Uma pontada no estômago lembra-me de que ainda vivo
Mas viver ou não viver já não importa mais
Socorro! volto mais uma vez
Aos poucos, o mundo vai sumindo de mim.


Louise Emille - 23/07/2008 10h35
Louise Emille | beijos pra torcida (0)



03/06/2008 11:16
E eu pensei...
...se vale a pena tudo o que a gente vive só pra morrer no fim. Não que eu queira morrer, mas a gente corre tanto atrás dos sonhos, ajuda tanta gente, faz muito mais do que deveria - sem pensar que está fazendo mais do que deveria - e mesmo assim, caem de pau em cima da gente, atrasam nossa vida, pisam na nossa mão com um salto fino. E tudo isso passa, mas nossas frustrações, nossos traumas dificilmente passam...
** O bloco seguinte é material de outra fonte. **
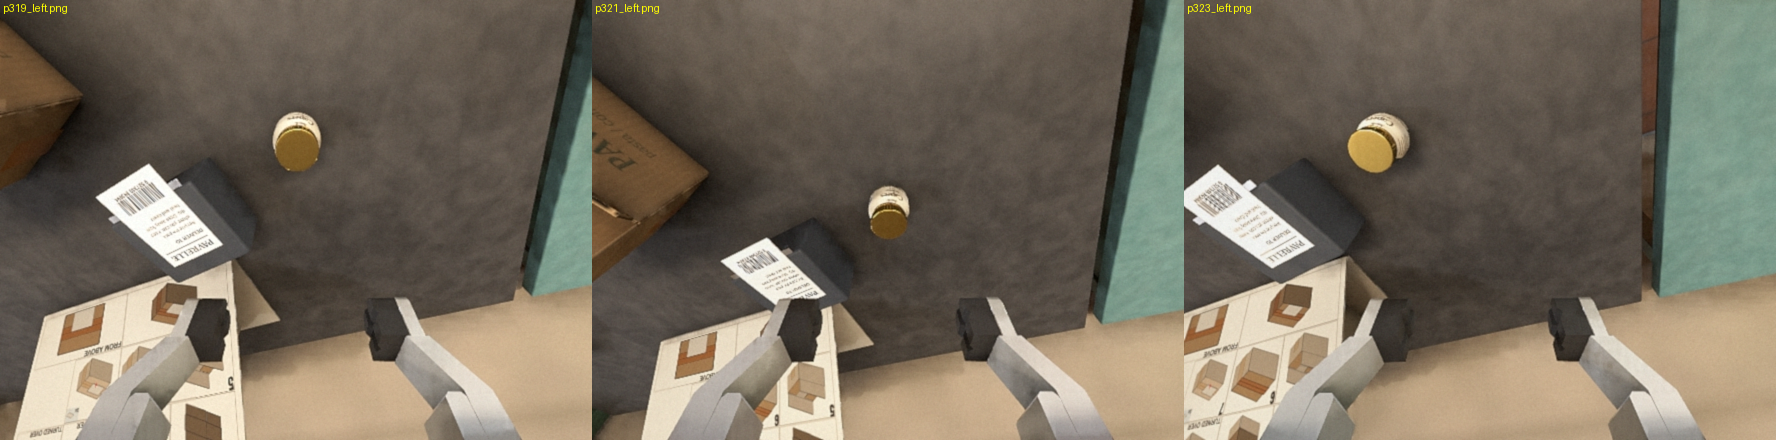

Será que vale a pena tudo isso só pra morrer no fim?
Louise Emille | beijos pra torcida (0)



06/05/2008 14:41
"quem sou eu:"
nasci, cresci, vivi e morri.
não necessariamente nessa ordem.
Louise Emille | beijos pra torcida (0)



15/04/2008 13:34
Lar, doce lar
Segundo alguns, sou uma pessoa doente, com poder de influenciar os outros e grossa.
Segundo outros, sou simpática, frágil e meiga.
Segundo mim mesma [e segundo o Pato Fu também], "olha, eu não sou daqui. Me diga onde estou. Porque sempre parto antes de gostar de ser igual a qualquer um."

Informações sobre mim [ou "quem sou eu"]: não sou mais eu, mas também não sou mais qualquer um que não seja eu. Não sou pequena, nem sou grande: sou meio-termo, cansada do que é sempre igual. Mudo caminhos, refaço textos, altero palavras. Falo e falo de novo, mais uma vez, mas nunca chego à essência do que quero dizer. Decepciono e me decepciono - porque a vida é feita disso! Nem por isso choro, torço o nariz, nem por isso choro. Minha vida não nasceu de poesia, minha morte não vai ter rimas. Vivo enquanto me permitem, se um dia me matarem, que me matem: com palavras, com sentimentos, com ações. Não, eu não sei quem sou. Não me pergunte, NÃO SEI. Se eu não sei, nenhum dos que se aproximam ou se aproximaram algum dia sabe. Não sou mais do que ninguém, mas também não sou menos. Que me respeitem, mesmo com esses olhos verdes, mesmo com essa docilidade, mesmo com essas grosseiras palavras que saem de minha boca, que se tornam grosseiras a partir do momento em que sentem o ar bater, saindo de minha boca.

É por isso que provoco. Gosto de fazer surpresas, comprar presentes, mas só para quem faz por merecer. Não dou mais tanto valor a aniversários. Natal e Páscoa são datas de comer doce. Dou voltas no mundo, mas sempre termino no meu cantinho:

home, sweet home.
Louise Emille | beijos pra torcida (0)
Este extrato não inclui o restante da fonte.